Plant cell mechanobiology: Greater than the sum of its parts

Abstract

The ability to sense and respond to physical forces is critical for the proper function of cells, tissues, and organisms across the evolutionary tree. Plants sense gravity, osmotic conditions, pathogen invasion, wind, and the presence of barriers in the soil, and dynamically integrate internal and external stimuli during every stage of growth and development. While the field of plant mechanobiology is growing, much is still poorly understood-including the interplay between mechanical and biochemical information at the single-cell level.

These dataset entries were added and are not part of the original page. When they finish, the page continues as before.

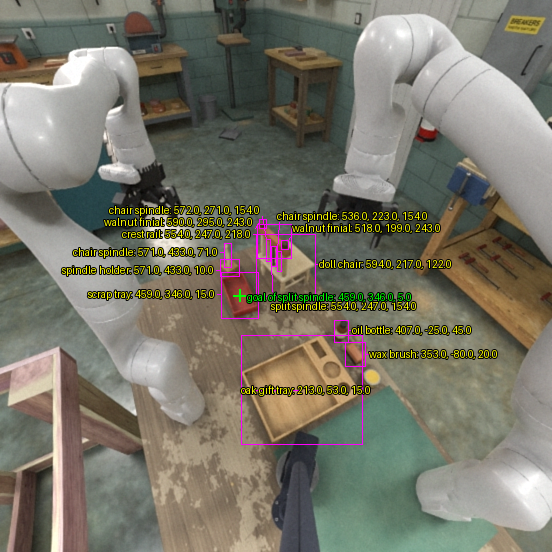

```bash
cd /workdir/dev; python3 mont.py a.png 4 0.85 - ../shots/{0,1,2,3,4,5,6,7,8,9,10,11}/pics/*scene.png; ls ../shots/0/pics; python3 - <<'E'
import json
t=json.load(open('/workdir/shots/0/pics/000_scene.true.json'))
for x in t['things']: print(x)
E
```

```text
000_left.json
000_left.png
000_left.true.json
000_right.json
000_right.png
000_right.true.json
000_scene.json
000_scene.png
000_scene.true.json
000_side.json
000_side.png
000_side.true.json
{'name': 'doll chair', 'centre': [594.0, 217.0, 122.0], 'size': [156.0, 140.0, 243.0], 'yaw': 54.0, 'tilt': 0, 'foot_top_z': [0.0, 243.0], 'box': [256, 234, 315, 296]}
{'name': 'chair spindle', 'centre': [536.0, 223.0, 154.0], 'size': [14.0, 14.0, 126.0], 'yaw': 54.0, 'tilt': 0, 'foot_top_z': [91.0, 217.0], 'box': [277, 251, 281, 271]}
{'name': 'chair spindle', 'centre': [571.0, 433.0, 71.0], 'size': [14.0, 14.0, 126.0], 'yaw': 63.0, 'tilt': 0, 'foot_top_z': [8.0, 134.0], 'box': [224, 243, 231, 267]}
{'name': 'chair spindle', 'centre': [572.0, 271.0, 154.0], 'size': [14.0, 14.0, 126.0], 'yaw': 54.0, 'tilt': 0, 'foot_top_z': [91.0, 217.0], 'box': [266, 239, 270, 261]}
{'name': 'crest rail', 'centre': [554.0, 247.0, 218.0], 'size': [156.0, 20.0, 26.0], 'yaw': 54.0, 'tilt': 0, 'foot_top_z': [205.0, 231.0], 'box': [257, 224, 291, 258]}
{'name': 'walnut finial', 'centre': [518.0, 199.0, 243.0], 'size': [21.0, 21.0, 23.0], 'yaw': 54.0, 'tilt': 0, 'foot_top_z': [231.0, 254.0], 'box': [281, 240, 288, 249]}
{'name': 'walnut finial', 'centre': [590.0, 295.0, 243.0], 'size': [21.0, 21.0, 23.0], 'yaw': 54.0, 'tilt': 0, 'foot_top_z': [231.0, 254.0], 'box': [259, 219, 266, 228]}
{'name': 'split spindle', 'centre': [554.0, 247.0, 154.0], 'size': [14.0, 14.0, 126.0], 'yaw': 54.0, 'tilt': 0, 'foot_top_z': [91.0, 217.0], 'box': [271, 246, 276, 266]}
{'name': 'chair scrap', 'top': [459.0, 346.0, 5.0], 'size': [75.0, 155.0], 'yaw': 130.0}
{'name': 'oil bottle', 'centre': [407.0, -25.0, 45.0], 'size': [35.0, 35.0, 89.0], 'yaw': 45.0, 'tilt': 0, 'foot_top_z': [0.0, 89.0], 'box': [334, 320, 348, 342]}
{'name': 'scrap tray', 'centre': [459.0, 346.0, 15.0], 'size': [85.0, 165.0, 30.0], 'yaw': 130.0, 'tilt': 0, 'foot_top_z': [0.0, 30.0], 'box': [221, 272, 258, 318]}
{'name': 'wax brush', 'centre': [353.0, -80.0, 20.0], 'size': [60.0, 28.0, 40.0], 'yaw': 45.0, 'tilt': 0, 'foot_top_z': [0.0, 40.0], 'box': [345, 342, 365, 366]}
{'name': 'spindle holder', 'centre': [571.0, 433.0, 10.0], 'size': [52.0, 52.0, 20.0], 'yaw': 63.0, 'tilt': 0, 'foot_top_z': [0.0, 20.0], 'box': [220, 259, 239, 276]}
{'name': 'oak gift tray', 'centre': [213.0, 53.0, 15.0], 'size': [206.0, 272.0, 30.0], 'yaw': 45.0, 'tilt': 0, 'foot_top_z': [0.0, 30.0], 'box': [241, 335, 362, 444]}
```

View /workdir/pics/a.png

In this review, we provide an overview of the mechanical properties of three main components of the plant cell and the mechanoperceptive pathways that link them, with an emphasis on areas of complexity and interaction. We discuss the concept of mechanical homeostasis, or "mechanostasis," and examine the ways in which cellular structures and pathways serve to maintain it. We argue that viewing mechanics and mechanotransduction as emergent properties of the plant cell can be a useful conceptual framework for synthesizing current knowledge and driving future research.

Figure 1

Restoration of cellular mechanostasis after hypo-osmotic swelling. Hypo-osmotic cell swelling is caused by an increase in turgor pressure (inner arrows), which disrupts the homeostatic balance between turgor and the cell wall. The cell could regain balance between turgor and cell wall stiffness by returning to its previous size through osmoregulation, by undergoing expansion, or by stiffening the cell wall to counter the increased turgor.

Figure 2

Activation through membrane flattening and potential signaling outputs of MS ion channels. Once opened by membrane tension, MS ion channels mediate ion movement according to their electrochemical gradient. Some MS channels allow Ca²⁺ to enter the cytoplasm from the apoplast which could serve as a secondary messenger for mechanotransduction signaling cascades. Other MS channels release anions which could theoretically depolarize the membrane and/or function in osmoregulation by reducing cytoplasmic ion concentrations. Nonselective MS channels conduct both cations and anions. Some channels may have nonconducing functions, such as interacting with and activating other signaling partners.

Figure 3

Possible activators and signaling outputs of RLKs. A, Expected changes in cell wall–PM proximity in response to mechanical signals. Some RLKs are required for responses to hypo-osmotic shock, indentation, and bending (FER) and to cell wall weakening (FER and THE1). They might respond to the altered distance between the PM and certain cell wall components during these manipulations, and/or the compression of the PM against the cell wall. Lowering turgor pressure using osmolytes, which would be predicted to relieve the PM compression or displacement that occurs when cell walls are impaired, suppresses RLK signaling. B, PM-localized CrRLK1Ls are hypothesized to be activated by cell wall mechanics through their interaction with cell wall components, although this is less well-understood than their activation by RALF peptide ligands. RALFs mediate the interaction of CrRLK1Ls with LORELEI-like glycophosphatidylinositol-anchored protein co-receptors (LLGs) and Leucine-Rich-Repeat Extensins (LRXs) (Mecchia et al., 2017; Xiao et al., 2019). Activated CrRLK1Ls promote apoplastic alkalinization (perhaps by inhibiting the activity of H⁺-ATPases), the opening of unknown Ca²⁺ channel(s), cytoplasmic kinase cascades, and ROPGEF signaling, which activates ROS production through NADPH oxidases and is thought to promote exocytosis of cell wall components (Zhou et al., 2021). CrRLK1L kinase activity is not required for all signaling outputs and may depend on the stimulus. Components are not drawn to scale.